Деньги, полученные за портреты, помогли Ренуару просуществовать в эти трудные дни. А трудными они были во всех отношениях. Версальцы и федераты вели братоубийственную войну. Ренуар ни за что на свете не хотел вмешиваться в борьбу, он ненавидел насилие и негодовал против обеих враждующих сторон - он обзывал "дураками" и тех и других. Но кипение страстей плохо уживается с нейтралитетом или безразличием. Тщетны были меры предосторожности, которые Ренуар принимал, переезжая с места на место, - он каждую минуту рисковал быть задержанным "бандами одержимых". "Вот вам пример, до чего глупы эти люди. Однажды, когда я делал набросок на террасе Фельянов в Тюильри, подходит ко мне офицер федератов: "Мой вам совет, убирайтесь подальше и больше здесь не показывайтесь, мои люди убеждены, что вы пишете только для вида, а на самом деле снимаете карту местности, чтобы выдать нас версальцам". Я не заставил просить себя дважды и поспешил унести ноги, счастливый тем, что так дешево отделался".

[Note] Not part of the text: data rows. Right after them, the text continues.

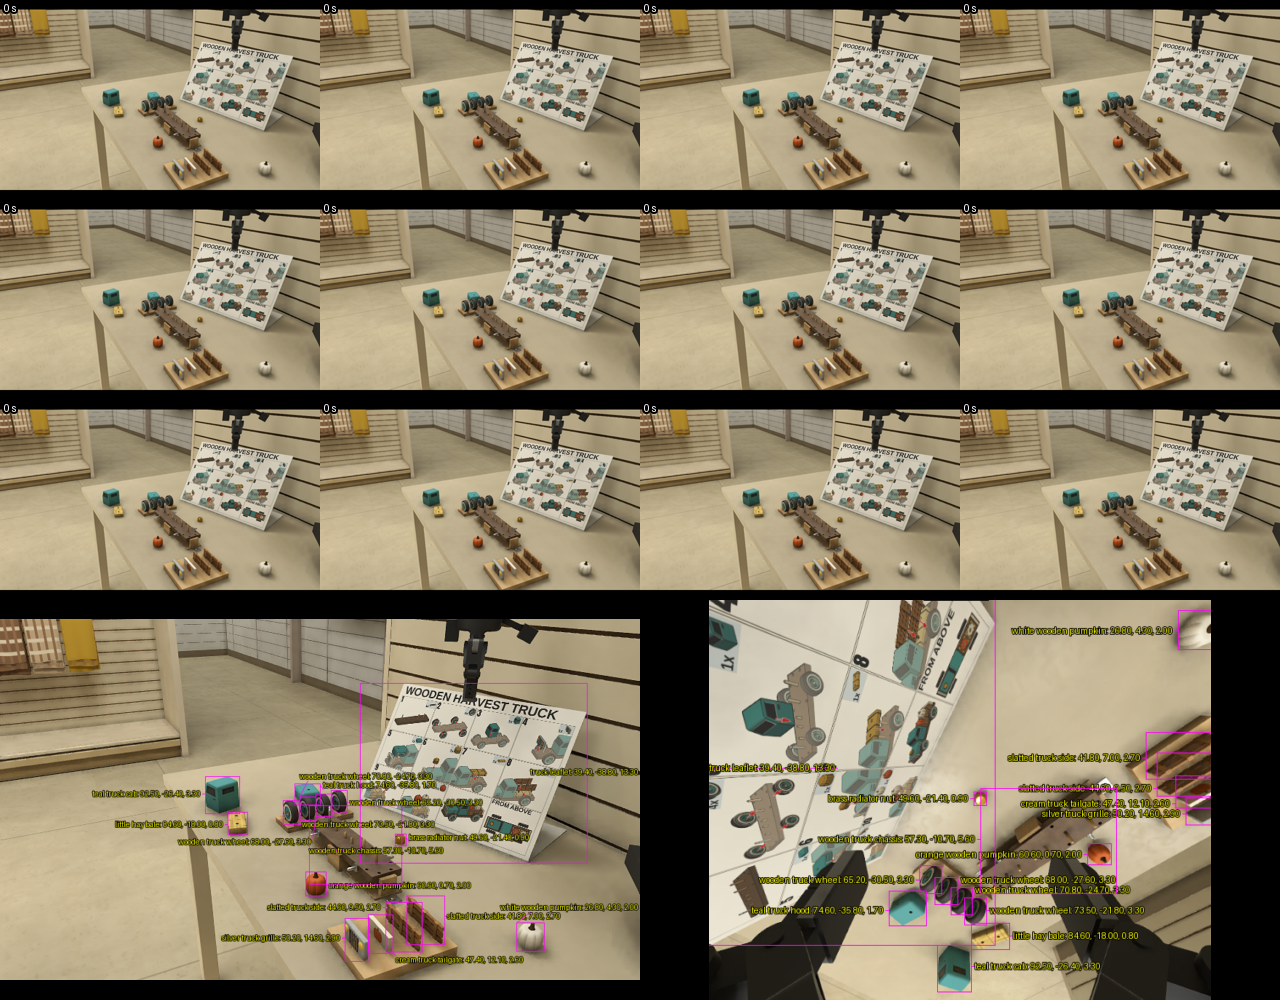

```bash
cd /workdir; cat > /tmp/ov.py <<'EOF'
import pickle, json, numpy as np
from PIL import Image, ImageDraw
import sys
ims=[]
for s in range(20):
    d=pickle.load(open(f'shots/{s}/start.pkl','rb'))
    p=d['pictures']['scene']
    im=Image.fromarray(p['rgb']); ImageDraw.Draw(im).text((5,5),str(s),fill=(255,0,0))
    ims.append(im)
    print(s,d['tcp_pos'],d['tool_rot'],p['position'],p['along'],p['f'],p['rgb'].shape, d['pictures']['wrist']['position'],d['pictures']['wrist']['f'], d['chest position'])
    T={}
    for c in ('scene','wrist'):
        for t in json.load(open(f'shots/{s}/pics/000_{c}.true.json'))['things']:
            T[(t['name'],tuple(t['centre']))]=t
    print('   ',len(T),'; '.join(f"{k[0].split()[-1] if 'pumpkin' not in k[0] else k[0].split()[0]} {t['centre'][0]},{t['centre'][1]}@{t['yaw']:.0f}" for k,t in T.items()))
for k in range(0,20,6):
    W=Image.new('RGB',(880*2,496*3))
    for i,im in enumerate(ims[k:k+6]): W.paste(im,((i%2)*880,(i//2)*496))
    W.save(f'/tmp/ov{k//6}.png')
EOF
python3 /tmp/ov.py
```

Ренуар удвоил осторожность, он старался выходить как можно меньше. На улице Бозар, где на антресолях жил Эдмон Мэтр, Ренуар написал портрет молодой женщины, которая была подругой бордосца. Портрет изящный, изысканный - далее слишком. "Красивость" могла стать одной из опасностей, подстерегающих Ренуара. Во всяком случае, глядя на этот "расфранченный" портрет - цветы, птичья клетка, модель в нарядном платье с оборками, трудно представить, что он написан во время гражданской войны. Каковы бы ни были обстоятельства, душа Ренуара всегда излучала покой.
Теперь Ренуар выходил на улицу только с наступлением сумерек, потому что события принимали все более драматический оборот. Федераты решили призвать в свои ряды всех мужчин моложе тридцати пяти лет, способных носить оружие. 26 апреля они издали указ, чтобы выявить тех, кто уклоняется от воинской повинности. А Ренуар меньше чем когда бы то ни было собирался, пусть даже по принуждению, участвовать в яростных гражданских схватках.
37
37 Письмо, опубликованное Дугласом Купером в "Берлингтон мэгэзин", сентябрь - октябрь 1959 года.